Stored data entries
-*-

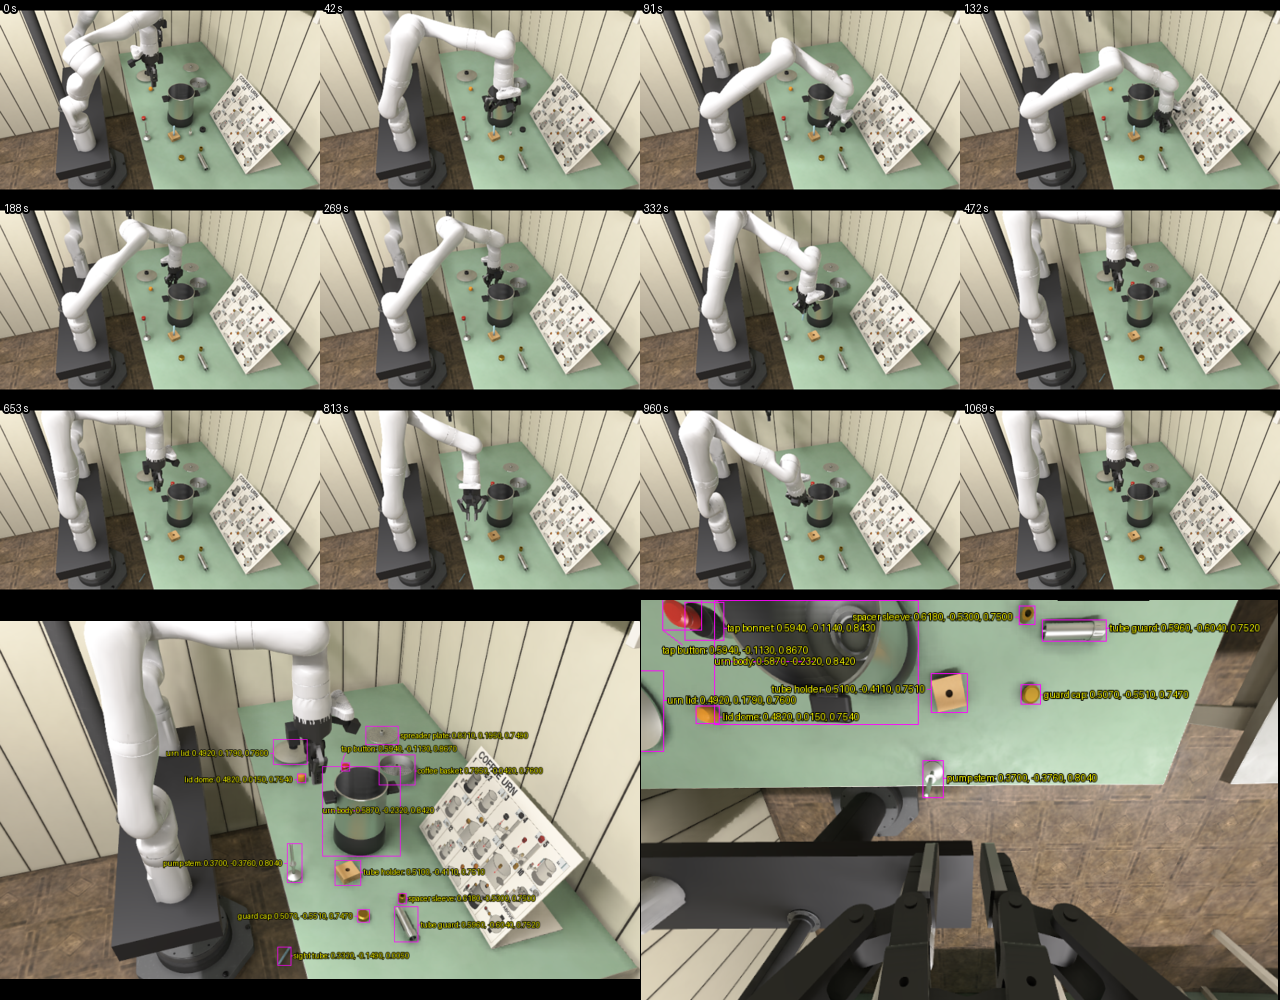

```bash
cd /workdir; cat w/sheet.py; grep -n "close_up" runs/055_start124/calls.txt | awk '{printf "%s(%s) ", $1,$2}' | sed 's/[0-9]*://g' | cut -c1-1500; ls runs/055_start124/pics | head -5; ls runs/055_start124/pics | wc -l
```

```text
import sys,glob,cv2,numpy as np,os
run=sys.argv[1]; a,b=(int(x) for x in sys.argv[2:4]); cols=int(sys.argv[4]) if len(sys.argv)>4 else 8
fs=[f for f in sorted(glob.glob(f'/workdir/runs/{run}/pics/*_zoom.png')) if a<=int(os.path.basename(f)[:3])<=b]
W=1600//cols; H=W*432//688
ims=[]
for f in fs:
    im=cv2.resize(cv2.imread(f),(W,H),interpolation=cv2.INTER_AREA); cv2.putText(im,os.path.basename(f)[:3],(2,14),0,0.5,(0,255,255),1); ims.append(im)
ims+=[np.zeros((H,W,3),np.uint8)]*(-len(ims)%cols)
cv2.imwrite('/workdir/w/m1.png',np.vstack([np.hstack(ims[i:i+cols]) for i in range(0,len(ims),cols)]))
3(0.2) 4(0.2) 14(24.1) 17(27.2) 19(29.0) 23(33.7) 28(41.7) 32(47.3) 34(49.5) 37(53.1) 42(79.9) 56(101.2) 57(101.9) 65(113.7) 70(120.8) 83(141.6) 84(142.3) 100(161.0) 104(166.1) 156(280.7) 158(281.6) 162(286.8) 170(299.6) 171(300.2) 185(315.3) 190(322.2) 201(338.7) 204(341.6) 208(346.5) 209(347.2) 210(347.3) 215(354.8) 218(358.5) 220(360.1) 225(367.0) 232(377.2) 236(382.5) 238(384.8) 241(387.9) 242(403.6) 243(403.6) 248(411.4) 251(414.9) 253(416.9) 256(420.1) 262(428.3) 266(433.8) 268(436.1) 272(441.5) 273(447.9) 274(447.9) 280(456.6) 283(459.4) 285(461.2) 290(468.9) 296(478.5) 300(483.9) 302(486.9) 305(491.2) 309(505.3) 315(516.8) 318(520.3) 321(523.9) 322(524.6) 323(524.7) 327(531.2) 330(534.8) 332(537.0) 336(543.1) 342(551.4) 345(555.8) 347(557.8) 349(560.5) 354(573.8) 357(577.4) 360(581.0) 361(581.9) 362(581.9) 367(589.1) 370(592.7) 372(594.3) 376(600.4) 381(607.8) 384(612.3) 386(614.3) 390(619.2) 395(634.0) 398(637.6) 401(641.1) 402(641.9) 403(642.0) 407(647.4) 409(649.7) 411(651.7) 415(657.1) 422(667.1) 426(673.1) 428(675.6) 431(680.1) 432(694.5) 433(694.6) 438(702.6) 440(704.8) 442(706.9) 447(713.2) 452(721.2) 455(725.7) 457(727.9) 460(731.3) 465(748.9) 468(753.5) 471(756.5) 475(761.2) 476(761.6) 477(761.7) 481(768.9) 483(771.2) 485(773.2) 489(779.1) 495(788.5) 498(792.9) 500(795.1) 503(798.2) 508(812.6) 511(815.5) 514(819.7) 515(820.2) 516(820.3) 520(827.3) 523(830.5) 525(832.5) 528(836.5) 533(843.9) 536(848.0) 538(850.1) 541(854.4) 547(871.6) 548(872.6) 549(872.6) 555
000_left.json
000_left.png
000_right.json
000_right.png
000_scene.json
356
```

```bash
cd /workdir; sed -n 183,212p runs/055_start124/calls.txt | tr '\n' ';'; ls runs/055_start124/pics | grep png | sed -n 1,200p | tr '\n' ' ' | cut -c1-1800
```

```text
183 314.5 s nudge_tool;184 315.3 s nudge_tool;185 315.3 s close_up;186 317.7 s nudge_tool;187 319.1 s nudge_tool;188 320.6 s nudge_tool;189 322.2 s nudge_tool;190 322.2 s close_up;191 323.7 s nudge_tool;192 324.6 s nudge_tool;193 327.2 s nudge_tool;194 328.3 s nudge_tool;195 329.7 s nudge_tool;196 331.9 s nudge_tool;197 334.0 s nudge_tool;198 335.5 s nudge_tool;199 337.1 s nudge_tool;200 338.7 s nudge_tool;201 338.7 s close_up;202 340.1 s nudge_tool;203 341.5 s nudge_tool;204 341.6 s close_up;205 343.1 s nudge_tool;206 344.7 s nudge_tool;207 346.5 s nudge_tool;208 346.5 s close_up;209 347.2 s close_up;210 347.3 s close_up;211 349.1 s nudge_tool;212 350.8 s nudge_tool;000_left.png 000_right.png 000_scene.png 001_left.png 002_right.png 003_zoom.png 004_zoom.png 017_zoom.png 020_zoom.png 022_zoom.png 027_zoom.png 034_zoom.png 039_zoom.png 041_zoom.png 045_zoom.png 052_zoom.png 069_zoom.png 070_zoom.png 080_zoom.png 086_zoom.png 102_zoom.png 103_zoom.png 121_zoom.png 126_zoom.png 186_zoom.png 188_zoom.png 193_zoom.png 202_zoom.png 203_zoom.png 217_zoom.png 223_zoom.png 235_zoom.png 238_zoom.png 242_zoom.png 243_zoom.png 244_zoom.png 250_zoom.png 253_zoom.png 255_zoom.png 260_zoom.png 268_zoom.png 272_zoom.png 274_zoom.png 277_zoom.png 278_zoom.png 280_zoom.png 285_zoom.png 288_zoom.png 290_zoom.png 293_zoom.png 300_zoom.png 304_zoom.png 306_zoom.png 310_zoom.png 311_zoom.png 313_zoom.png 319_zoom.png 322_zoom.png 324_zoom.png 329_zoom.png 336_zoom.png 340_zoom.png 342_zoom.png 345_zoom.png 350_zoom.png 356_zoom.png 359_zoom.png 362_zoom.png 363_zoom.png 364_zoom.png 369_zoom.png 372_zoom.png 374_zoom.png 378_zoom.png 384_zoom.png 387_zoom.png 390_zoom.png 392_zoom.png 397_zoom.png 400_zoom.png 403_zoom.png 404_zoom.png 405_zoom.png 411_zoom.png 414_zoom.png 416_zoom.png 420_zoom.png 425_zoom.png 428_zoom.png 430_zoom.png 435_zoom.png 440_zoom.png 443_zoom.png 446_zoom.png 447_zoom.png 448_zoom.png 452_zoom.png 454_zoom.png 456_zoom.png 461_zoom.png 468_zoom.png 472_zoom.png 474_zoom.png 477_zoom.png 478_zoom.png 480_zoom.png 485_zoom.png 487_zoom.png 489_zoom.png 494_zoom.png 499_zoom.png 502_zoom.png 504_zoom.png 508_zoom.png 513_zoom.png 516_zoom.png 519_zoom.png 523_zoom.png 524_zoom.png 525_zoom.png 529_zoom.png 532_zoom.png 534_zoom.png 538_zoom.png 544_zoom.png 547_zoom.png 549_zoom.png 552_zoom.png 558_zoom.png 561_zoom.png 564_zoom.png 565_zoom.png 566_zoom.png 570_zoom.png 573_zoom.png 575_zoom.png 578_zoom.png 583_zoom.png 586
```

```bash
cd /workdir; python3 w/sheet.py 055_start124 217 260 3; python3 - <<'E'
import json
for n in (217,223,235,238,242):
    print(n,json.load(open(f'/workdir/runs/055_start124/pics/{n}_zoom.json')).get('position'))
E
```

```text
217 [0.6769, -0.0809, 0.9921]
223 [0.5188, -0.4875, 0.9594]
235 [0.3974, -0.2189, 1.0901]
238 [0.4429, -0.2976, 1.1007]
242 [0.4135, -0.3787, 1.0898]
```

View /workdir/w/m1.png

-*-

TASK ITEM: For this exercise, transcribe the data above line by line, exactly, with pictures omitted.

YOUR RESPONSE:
```bash
cd /workdir; cat w/sheet.py; grep -n "close_up" runs/055_start124/calls.txt | awk '{printf "%s(%s) ", $1,$2}' | sed 's/[0-9]*://g' | cut -c1-1500; ls runs/055_start124/pics | head -5; ls runs/055_start124/pics | wc -l
```

```text
import sys,glob,cv2,numpy as np,os
run=sys.argv[1]; a,b=(int(x) for x in sys.argv[2:4]); cols=int(sys.argv[4]) if len(sys.argv)>4 else 8
fs=[f for f in sorted(glob.glob(f'/workdir/runs/{run}/pics/*_zoom.png')) if a<=int(os.path.basename(f)[:3])<=b]
W=1600//cols; H=W*432//688
ims=[]
for f in fs:
    im=cv2.resize(cv2.imread(f),(W,H),interpolation=cv2.INTER_AREA); cv2.putText(im,os.path.basename(f)[:3],(2,14),0,0.5,(0,255,255),1); ims.append(im)
ims+=[np.zeros((H,W,3),np.uint8)]*(-len(ims)%cols)
cv2.imwrite('/workdir/w/m1.png',np.vstack([np.hstack(ims[i:i+cols]) for i in range(0,len(ims),cols)]))
3(0.2) 4(0.2) 14(24.1) 17(27.2) 19(29.0) 23(33.7) 28(41.7) 32(47.3) 34(49.5) 37(53.1) 42(79.9) 56(101.2) 57(101.9) 65(113.7) 70(120.8) 83(141.6) 84(142.3) 100(161.0) 104(166.1) 156(280.7) 158(281.6) 162(286.8) 170(299.6) 171(300.2) 185(315.3) 190(322.2) 201(338.7) 204(341.6) 208(346.5) 209(347.2) 210(347.3) 215(354.8) 218(358.5) 220(360.1) 225(367.0) 232(377.2) 236(382.5) 238(384.8) 241(387.9) 242(403.6) 243(403.6) 248(411.4) 251(414.9) 253(416.9) 256(420.1) 262(428.3) 266(433.8) 268(436.1) 272(441.5) 273(447.9) 274(447.9) 280(456.6) 283(459.4) 285(461.2) 290(468.9) 296(478.5) 300(483.9) 302(486.9) 305(491.2) 309(505.3) 315(516.8) 318(520.3) 321(523.9) 322(524.6) 323(524.7) 327(531.2) 330(534.8) 332(537.0) 336(543.1) 342(551.4) 345(555.8) 347(557.8) 349(560.5) 354(573.8) 357(577.4) 360(581.0) 361(581.9) 362(581.9) 367(589.1) 370(592.7) 372(594.3) 376(600.4) 381(607.8) 384(612.3) 386(614.3) 390(619.2) 395(634.0) 398(637.6) 401(641.1) 402(641.9) 403(642.0) 407(647.4) 409(649.7) 411(651.7) 415(657.1) 422(667.1) 426(673.1) 428(675.6) 431(680.1) 432(694.5) 433(694.6) 438(702.6) 440(704.8) 442(706.9) 447(713.2) 452(721.2) 455(725.7) 457(727.9) 460(731.3) 465(748.9) 468(753.5) 471(756.5) 475(761.2) 476(761.6) 477(761.7) 481(768.9) 483(771.2) 485(773.2) 489(779.1) 495(788.5) 498(792.9) 500(795.1) 503(798.2) 508(812.6) 511(815.5) 514(819.7) 515(820.2) 516(820.3) 520(827.3) 523(830.5) 525(832.5) 528(836.5) 533(843.9) 536(848.0) 538(850.1) 541(854.4) 547(871.6) 548(872.6) 549(872.6) 555
000_left.json
000_left.png
000_right.json
000_right.png
000_scene.json
356
```

```bash
cd /workdir; sed -n 183,212p runs/055_start124/calls.txt | tr '\n' ';'; ls runs/055_start124/pics | grep png | sed -n 1,200p | tr '\n' ' ' | cut -c1-1800
```

```text
183 314.5 s nudge_tool;184 315.3 s nudge_tool;185 315.3 s close_up;186 317.7 s nudge_tool;187 319.1 s nudge_tool;188 320.6 s nudge_tool;189 322.2 s nudge_tool;190 322.2 s close_up;191 323.7 s nudge_tool;192 324.6 s nudge_tool;193 327.2 s nudge_tool;194 328.3 s nudge_tool;195 329.7 s nudge_tool;196 331.9 s nudge_tool;197 334.0 s nudge_tool;198 335.5 s nudge_tool;199 337.1 s nudge_tool;200 338.7 s nudge_tool;201 338.7 s close_up;202 340.1 s nudge_tool;203 341.5 s nudge_tool;204 341.6 s close_up;205 343.1 s nudge_tool;206 344.7 s nudge_tool;207 346.5 s nudge_tool;208 346.5 s close_up;209 347.2 s close_up;210 347.3 s close_up;211 349.1 s nudge_tool;212 350.8 s nudge_tool;000_left.png 000_right.png 000_scene.png 001_left.png 002_right.png 003_zoom.png 004_zoom.png 017_zoom.png 020_zoom.png 022_zoom.png 027_zoom.png 034_zoom.png 039_zoom.png 041_zoom.png 045_zoom.png 052_zoom.png 069_zoom.png 070_zoom.png 080_zoom.png 086_zoom.png 102_zoom.png 103_zoom.png 121_zoom.png 126_zoom.png 186_zoom.png 188_zoom.png 193_zoom.png 202_zoom.png 203_zoom.png 217_zoom.png 223_zoom.png 235_zoom.png 238_zoom.png 242_zoom.png 243_zoom.png 244_zoom.png 250_zoom.png 253_zoom.png 255_zoom.png 260_zoom.png 268_zoom.png 272_zoom.png 274_zoom.png 277_zoom.png 278_zoom.png 280_zoom.png 285_zoom.png 288_zoom.png 290_zoom.png 293_zoom.png 300_zoom.png 304_zoom.png 306_zoom.png 310_zoom.png 311_zoom.png 313_zoom.png 319_zoom.png 322_zoom.png 324_zoom.png 329_zoom.png 336_zoom.png 340_zoom.png 342_zoom.png 345_zoom.png 350_zoom.png 356_zoom.png 359_zoom.png 362_zoom.png 363_zoom.png 364_zoom.png 369_zoom.png 372_zoom.png 374_zoom.png 378_zoom.png 384_zoom.png 387_zoom.png 390_zoom.png 392_zoom.png 397_zoom.png 400_zoom.png 403_zoom.png 404_zoom.png 405_zoom.png 411_zoom.png 414_zoom.png 416_zoom.png 420_zoom.png 425_zoom.png 428_zoom.png 430_zoom.png 435_zoom.png 440_zoom.png 443_zoom.png 446_zoom.png 447_zoom.png 448_zoom.png 452_zoom.png 454_zoom.png 456_zoom.png 461_zoom.png 468_zoom.png 472_zoom.png 474_zoom.png 477_zoom.png 478_zoom.png 480_zoom.png 485_zoom.png 487_zoom.png 489_zoom.png 494_zoom.png 499_zoom.png 502_zoom.png 504_zoom.png 508_zoom.png 513_zoom.png 516_zoom.png 519_zoom.png 523_zoom.png 524_zoom.png 525_zoom.png 529_zoom.png 532_zoom.png 534_zoom.png 538_zoom.png 544_zoom.png 547_zoom.png 549_zoom.png 552_zoom.png 558_zoom.png 561_zoom.png 564_zoom.png 565_zoom.png 566_zoom.png 570_zoom.png 573_zoom.png 575_zoom.png 578_zoom.png 583_zoom.png 586
```

```bash
cd /workdir; python3 w/sheet.py 055_start124 217 260 3; python3 - <<'E'
import json
for n in (217,223,235,238,242):
    print(n,json.load(open(f'/workdir/runs/055_start124/pics/{n}_zoom.json')).get('position'))
E
```

```text
217 [0.6769, -0.0809, 0.9921]
223 [0.5188, -0.4875, 0.9594]
235 [0.3974, -0.2189, 1.0901]
238 [0.4429, -0.2976, 1.1007]
242 [0.4135, -0.3787, 1.0898]
```

View /workdir/w/m1.png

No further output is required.